В конце года вернется из Магадана с заплечным мешком Варлам Шаламов, и Борис Пастернак подарит ему опубликованный перевод «Фауста» со следующей надписью:

«Варламу Тихоновичу. Шаламову. Среди событий, наполнивших меня силою и счастьем на пороге Нового 1954 года, было и Ваше освобождение и приезд в Москву. Давайте с верою и надеждой жить дальше, и да будет эта книга не содержанием, не духом своим, а просто, как предмет в пространстве и объект суеверия, талисманом в постепенно облегчающейся Вашей судьбе, с утверждением деятельности. Б. Пастернак. 2 янв. 1954. Москва».

Вашими устами – да мед пить...

Начиналась оттепель, быстро превратившаяся в заморозки, но компания на Большом Каретном исповедовала свою религию. В конце восьмидесятых Артур Макаров об этом скажет так:

«Принцип, объединявший нас всех, был очень простой: не иметь ничего общего с тем, что происходит вокруг – со всей этой сволотой».

Каретный сформировал и Владимира Высоцкого. Здесь он впервые выразил себя вполне – задолго до того, как стал всенародно известен. Здесь, в доме, ставшем ему родным, он был посвящен в мужское рыцарское братство, аналоги которого нужно искать разве что при дворах Короля Артура или Владимира Красное Солнышко.
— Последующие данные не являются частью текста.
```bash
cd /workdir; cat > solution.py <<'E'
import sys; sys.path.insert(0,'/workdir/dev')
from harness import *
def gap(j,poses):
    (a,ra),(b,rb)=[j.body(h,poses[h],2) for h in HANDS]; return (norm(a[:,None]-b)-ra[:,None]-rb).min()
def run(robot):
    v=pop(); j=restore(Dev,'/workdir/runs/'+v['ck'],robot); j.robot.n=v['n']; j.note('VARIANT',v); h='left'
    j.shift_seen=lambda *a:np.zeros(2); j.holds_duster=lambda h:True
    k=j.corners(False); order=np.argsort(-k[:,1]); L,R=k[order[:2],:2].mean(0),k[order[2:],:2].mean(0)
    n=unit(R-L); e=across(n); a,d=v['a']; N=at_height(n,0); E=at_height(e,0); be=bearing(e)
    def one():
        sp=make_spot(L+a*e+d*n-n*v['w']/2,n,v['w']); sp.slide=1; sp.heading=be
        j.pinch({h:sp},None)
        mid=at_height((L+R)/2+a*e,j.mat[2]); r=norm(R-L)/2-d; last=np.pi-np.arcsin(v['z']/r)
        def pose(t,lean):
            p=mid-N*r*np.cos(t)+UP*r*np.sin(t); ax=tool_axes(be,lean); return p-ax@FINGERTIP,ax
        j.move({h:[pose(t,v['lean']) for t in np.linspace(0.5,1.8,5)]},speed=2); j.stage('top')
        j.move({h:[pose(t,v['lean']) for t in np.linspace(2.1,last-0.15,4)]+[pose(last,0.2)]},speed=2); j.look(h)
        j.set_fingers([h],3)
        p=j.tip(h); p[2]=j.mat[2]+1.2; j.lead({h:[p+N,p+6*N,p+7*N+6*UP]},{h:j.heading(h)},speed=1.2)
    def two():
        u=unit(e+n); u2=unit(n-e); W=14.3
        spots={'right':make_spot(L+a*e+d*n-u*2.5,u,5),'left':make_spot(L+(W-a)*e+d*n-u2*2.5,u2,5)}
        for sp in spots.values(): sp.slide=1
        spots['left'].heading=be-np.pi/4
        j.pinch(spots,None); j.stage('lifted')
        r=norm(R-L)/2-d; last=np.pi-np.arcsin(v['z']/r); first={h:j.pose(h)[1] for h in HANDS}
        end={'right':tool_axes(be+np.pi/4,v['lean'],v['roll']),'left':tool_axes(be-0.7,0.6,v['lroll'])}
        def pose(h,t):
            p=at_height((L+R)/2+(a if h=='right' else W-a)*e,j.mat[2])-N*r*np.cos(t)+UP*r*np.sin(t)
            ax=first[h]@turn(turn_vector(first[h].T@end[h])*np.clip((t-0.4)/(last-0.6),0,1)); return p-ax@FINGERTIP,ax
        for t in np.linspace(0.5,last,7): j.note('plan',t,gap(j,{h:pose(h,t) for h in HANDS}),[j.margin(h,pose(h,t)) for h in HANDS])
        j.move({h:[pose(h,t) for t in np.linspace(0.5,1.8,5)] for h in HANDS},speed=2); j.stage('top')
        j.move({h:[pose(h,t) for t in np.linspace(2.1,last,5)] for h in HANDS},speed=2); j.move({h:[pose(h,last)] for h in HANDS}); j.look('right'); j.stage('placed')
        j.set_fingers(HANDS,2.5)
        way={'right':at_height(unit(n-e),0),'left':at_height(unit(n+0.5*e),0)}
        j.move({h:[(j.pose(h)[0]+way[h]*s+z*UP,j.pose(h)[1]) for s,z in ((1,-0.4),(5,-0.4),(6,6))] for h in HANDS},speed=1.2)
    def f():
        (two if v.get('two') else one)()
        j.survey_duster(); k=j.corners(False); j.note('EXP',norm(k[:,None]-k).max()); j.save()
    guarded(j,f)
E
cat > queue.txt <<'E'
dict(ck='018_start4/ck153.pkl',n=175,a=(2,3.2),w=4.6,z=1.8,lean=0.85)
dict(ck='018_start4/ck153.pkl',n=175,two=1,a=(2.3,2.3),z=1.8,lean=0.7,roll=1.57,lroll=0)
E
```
Здесь он жадно впитывал в себя чужой опыт и щедро делился в ответ не расходованной энергией добра и любви, той жизненной силой, которая отличала его и после в театре ли, на концертной ли сцене. Как зеленому листу, ему нужен был солнечный свет и азот, а взамен он давал кислород. И этого жизненно важного продукта хватало с лихвой на всех».